Entre 1976 y 1981 Marías publicaría una serie de libros
titulada La España real. En ellos desarrollaba una lectura
sintética y esclarecedora sobre las decisiones y
acontecimientos que permitieron transformar España en lo que
todavía es, aunque no sin defectos (claramente en el País
Vasco) y con algún riesgo de regresión: una democracia
liberal, único sistema político que puede corregirse a sí
mismo, según definición del propio Marías, puesto que ofrece
a sus ciudadanos la oportunidad de una vida política hecha
desde la libertad. Para el filósofo aquella transformación
fue posible porque una amplia élite política, liderada por
el Rey y Adolfo Suárez y en sinergia con el grueso de la
sociedad española, supieron invertir algunas de las
tendencias disgregadoras y arcaizantes que habían mantenido
fracturado al país durante gran parte del siglo.
Don Juan Carlos, pensó siempre Marías, logró dar impulso a
un difícil proceso destinado a aprovechar la ilegitima
legalidad de la dictadura para engendrar un nuevo orden
legítimo basado en una constitución democrática.

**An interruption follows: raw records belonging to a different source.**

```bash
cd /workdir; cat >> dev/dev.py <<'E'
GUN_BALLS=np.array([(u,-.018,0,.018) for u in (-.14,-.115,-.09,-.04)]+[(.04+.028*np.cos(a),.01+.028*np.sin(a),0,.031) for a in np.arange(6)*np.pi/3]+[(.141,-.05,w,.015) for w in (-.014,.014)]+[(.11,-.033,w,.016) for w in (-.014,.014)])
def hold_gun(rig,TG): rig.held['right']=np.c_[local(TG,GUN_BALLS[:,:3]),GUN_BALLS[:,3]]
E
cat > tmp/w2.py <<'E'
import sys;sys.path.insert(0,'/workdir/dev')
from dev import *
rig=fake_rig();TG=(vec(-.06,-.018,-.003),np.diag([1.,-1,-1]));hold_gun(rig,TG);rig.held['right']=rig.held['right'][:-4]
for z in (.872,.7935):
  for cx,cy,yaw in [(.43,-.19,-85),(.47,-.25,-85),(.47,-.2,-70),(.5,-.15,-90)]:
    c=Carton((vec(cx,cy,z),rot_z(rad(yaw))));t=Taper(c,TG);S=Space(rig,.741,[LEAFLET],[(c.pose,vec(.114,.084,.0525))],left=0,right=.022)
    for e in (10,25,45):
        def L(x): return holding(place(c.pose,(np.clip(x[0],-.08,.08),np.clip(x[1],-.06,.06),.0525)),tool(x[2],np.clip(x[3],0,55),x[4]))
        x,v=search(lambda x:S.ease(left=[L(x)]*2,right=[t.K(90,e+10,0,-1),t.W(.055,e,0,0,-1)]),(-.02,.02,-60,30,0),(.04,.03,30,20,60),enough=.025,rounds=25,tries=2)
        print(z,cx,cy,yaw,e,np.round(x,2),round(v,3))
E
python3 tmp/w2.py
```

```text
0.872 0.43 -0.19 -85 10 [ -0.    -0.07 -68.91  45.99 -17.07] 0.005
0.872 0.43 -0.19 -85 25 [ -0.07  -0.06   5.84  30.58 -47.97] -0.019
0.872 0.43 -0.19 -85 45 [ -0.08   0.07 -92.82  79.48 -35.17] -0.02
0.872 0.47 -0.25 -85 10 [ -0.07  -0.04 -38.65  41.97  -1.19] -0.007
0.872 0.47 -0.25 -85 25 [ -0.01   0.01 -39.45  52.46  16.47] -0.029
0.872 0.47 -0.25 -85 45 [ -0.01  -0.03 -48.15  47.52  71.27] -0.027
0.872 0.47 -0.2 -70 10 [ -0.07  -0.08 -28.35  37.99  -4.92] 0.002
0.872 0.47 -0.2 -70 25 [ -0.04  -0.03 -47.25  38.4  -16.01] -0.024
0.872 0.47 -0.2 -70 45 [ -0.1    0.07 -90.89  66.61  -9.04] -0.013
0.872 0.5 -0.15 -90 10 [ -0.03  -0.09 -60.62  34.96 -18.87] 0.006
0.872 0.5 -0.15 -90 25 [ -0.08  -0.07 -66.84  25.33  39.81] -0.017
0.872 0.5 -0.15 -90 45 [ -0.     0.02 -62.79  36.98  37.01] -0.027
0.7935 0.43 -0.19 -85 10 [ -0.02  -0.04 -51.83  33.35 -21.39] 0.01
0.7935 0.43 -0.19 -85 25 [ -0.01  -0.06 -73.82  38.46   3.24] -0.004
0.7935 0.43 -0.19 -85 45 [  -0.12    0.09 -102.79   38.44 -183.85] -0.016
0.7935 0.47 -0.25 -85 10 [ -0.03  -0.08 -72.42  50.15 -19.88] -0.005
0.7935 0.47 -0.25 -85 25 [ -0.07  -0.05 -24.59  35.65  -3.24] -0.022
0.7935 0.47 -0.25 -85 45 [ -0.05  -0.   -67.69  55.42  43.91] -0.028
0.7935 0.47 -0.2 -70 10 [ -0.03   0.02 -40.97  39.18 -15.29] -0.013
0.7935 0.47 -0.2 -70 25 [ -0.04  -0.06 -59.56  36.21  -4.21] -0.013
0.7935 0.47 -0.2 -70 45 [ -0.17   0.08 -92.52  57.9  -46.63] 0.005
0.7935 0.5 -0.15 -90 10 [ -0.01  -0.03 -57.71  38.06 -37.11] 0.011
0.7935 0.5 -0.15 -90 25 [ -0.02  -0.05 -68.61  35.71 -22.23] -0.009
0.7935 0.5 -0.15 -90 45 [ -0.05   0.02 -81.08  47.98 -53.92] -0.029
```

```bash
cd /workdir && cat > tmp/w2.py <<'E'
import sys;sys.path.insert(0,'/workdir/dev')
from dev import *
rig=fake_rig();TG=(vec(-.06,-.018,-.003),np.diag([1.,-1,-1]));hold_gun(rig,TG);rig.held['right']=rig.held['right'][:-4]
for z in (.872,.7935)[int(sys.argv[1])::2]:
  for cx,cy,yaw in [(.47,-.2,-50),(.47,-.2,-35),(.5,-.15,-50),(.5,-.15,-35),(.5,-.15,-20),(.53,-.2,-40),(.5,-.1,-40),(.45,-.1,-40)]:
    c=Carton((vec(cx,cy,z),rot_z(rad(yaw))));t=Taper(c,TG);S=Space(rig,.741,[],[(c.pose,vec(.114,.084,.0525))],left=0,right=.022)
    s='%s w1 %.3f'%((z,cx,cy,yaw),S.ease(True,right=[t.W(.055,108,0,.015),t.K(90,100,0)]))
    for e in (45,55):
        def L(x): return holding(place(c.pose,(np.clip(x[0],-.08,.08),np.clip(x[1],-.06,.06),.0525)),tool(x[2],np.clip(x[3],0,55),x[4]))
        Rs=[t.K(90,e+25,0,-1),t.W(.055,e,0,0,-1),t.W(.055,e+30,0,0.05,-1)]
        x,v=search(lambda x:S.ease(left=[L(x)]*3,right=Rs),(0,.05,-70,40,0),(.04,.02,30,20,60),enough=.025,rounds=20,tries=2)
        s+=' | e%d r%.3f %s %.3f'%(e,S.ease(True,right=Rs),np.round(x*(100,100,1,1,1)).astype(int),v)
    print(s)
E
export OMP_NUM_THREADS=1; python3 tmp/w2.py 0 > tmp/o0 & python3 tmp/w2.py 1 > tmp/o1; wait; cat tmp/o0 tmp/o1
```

Además, el Rey tuvo la lucidez necesaria para rodearse de
otras personas decisivas, como el propio Adolfo Suárez.
Siguiendo con la propia interpretación desplegada en La
España Real, los éxitos y fracasos del primer presidente de
nuestra democracia (que, en buena medida, fueron también los
de toda España) dieron fruto a través de un estilo personal
de hacer política, hoy añorado, y casi desconocido en la
España de aquella época (y de la actual).
Para Marías, el estilo de Suárez estuvo caracterizado por
cuatro rasgos esenciales: un profundo sentido de la
responsabilidad y del bien común, una renuncia explícita a
invocar como propio ninguno de los dos bandos enfrentados en
la guerra civil, un denodado esfuerzo por alejarse de los
esquemas derecha-izquierda (tan arcaicos, según opinión de
Marías), y un discurso absolutamente ajeno a la grosería y
al sectarismo.
En congruencia con ese estilo, los principales logros de
Suárez fueron posibles gracias a una política de
conciliación nacional orientada a la construcción de
consensos básicos, basada en las mismas concesiones que
permitirían apuntalar el nuevo Estado y que dieron
nacimiento a la Constitución aún vigente. Sin embargo,
mientras su admirado presidente Suárez llevaba a cabo su
proyecto, o lo intentaba, Marías tampoco tupo reparos para
hacer un par de advertencias sobre los riesgos inherentes a
su comprensible predisposición conciliadora y negociadora.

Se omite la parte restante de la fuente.